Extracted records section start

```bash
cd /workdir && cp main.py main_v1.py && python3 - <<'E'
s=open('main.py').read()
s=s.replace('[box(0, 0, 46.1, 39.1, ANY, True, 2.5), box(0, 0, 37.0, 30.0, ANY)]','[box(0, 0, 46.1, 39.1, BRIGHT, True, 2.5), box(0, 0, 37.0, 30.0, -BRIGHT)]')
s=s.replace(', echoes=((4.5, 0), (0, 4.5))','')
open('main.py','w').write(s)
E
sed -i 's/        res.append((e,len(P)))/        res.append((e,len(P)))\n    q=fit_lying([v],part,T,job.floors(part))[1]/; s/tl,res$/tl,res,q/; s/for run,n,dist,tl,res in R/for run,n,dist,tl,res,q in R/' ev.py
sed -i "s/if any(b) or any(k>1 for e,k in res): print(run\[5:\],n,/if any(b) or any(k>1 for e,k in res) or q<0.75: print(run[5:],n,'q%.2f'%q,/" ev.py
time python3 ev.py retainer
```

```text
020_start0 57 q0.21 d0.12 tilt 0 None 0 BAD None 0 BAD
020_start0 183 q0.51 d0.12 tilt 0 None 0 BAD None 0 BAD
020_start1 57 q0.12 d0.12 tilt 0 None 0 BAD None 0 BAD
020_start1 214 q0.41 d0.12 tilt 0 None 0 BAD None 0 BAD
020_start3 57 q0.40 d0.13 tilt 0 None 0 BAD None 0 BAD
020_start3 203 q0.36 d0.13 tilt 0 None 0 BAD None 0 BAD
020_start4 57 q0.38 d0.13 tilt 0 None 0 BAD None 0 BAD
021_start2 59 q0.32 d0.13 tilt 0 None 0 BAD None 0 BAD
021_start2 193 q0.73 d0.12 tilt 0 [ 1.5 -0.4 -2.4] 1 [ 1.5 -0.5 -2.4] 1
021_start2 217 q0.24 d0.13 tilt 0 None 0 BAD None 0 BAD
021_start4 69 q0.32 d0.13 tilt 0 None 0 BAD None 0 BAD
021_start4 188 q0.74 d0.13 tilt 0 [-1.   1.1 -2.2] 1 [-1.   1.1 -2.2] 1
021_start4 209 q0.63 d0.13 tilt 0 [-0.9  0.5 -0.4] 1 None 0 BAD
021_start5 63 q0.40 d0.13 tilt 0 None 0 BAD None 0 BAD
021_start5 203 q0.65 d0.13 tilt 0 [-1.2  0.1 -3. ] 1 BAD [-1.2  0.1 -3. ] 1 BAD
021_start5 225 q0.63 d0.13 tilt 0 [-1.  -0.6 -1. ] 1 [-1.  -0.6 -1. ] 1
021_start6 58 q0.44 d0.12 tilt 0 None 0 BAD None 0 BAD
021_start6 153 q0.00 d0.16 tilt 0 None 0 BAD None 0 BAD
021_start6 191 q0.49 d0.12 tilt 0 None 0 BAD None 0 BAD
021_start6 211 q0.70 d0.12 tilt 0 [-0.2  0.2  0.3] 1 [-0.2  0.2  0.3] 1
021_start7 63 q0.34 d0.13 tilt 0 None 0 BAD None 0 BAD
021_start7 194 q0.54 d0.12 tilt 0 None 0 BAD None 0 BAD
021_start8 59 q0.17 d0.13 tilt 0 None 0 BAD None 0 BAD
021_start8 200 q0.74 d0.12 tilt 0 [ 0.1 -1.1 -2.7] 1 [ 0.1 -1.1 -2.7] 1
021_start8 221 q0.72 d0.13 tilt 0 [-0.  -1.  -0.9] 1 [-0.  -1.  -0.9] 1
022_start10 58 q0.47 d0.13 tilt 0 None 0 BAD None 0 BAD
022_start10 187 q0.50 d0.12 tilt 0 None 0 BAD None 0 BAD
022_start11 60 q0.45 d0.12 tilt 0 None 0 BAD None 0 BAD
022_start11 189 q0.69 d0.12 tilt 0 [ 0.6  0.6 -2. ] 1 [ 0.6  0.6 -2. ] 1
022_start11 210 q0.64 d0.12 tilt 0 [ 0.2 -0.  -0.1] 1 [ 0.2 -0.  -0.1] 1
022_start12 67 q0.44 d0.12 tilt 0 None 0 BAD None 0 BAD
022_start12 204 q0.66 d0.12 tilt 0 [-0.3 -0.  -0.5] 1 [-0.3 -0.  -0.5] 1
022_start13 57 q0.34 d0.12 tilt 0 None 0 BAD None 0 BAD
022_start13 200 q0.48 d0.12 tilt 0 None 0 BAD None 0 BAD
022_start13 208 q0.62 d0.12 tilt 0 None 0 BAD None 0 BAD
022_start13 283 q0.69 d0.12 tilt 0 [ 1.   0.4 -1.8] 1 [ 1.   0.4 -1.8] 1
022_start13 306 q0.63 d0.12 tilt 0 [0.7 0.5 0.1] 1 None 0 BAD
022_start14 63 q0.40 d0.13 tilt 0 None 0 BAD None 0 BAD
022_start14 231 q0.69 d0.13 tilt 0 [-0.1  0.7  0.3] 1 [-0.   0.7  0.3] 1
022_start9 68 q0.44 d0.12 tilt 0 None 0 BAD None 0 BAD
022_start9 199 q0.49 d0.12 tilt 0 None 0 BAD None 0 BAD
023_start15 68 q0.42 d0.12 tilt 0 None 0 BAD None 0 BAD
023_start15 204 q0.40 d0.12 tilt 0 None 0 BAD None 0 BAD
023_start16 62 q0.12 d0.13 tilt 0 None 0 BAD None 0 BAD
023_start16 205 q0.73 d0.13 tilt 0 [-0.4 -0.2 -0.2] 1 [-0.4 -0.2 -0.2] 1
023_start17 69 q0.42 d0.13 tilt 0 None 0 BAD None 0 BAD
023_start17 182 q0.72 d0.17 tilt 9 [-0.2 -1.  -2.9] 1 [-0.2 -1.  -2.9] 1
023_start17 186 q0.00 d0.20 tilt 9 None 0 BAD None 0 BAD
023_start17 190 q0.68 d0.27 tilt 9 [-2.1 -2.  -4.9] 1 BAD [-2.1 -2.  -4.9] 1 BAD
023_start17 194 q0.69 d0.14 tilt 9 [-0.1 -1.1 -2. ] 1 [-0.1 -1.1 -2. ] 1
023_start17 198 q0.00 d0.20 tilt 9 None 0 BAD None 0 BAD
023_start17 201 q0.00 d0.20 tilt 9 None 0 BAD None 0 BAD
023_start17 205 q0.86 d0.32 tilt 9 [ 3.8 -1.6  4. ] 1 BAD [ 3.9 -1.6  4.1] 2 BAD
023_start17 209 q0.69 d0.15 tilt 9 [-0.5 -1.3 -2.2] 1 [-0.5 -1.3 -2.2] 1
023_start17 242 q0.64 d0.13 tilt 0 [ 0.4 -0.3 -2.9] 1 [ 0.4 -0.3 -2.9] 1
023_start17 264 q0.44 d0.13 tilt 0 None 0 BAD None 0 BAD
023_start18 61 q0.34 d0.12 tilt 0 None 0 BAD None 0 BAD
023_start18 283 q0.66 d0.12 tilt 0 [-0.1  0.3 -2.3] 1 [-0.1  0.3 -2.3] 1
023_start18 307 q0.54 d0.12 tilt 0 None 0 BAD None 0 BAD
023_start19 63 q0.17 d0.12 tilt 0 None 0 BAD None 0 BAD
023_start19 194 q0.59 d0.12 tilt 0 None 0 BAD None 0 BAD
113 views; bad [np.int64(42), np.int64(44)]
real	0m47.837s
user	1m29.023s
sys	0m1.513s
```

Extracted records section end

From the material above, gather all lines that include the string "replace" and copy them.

s=s.replace('[box(0, 0, 46.1, 39.1, ANY, True, 2.5), box(0, 0, 37.0, 30.0, ANY)]','[box(0, 0, 46.1, 39.1, BRIGHT, True, 2.5), box(0, 0, 37.0, 30.0, -BRIGHT)]')
s=s.replace(', echoes=((4.5, 0), (0, 4.5))','')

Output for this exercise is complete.